Mas pareceu-me, entre as estrelas flóreas,
Como Elias, num carro azul de glórias,
Ver a alma de meu Pai subindo ao céu!
Augusto dos Anjos
Eis que o trem vem
chegando lentamente à sua última estação.
Vem carregado de
lembranças e de paisagens esquecidas,
vem sem pressa
singrando um mar de trilhos silenciosos,
deixando para trás, pouco a pouco, as cores da vida…
Há neste trem tantos
vagões atrelados
e nestes vagões tão
pouco espaço…
Que não caberiam neles,
de forma alguma,
a imensidão de nossos
medos e cansaços…
E o comboio doloroso,
celeremente devagar, avança…
e há nessa lentidão
tanta pressa de se chegar ao destino,
que de suas rodas
saem faíscas e as dormentes dos trilhos
ígneas se abrasam e, desestruturadas, soltam seus pinos.
O trem vacila e na
extrema curva quase tomba…
mas o condutor é
hábil, na linha o mantém com maestria
e o recompõe ao seu
caminho.
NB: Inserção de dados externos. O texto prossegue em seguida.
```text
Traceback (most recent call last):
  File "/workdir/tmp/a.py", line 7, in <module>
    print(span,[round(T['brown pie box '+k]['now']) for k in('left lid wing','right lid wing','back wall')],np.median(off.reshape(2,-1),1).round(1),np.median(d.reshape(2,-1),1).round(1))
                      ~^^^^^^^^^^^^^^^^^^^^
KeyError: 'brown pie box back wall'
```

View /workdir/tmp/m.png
E o trem avança…!
levando agora um peso
a mais, o de nossa dor… de nossa agonia…
E nós… egoístas,
pedimos aos céus que a última estação
não seja a próxima… que seja outra e que a outra seja distante…
mas não somos nós que
decidimos… não temos este poder…
e o trem avança para a derradeira estação e na vagarosidade de um instante…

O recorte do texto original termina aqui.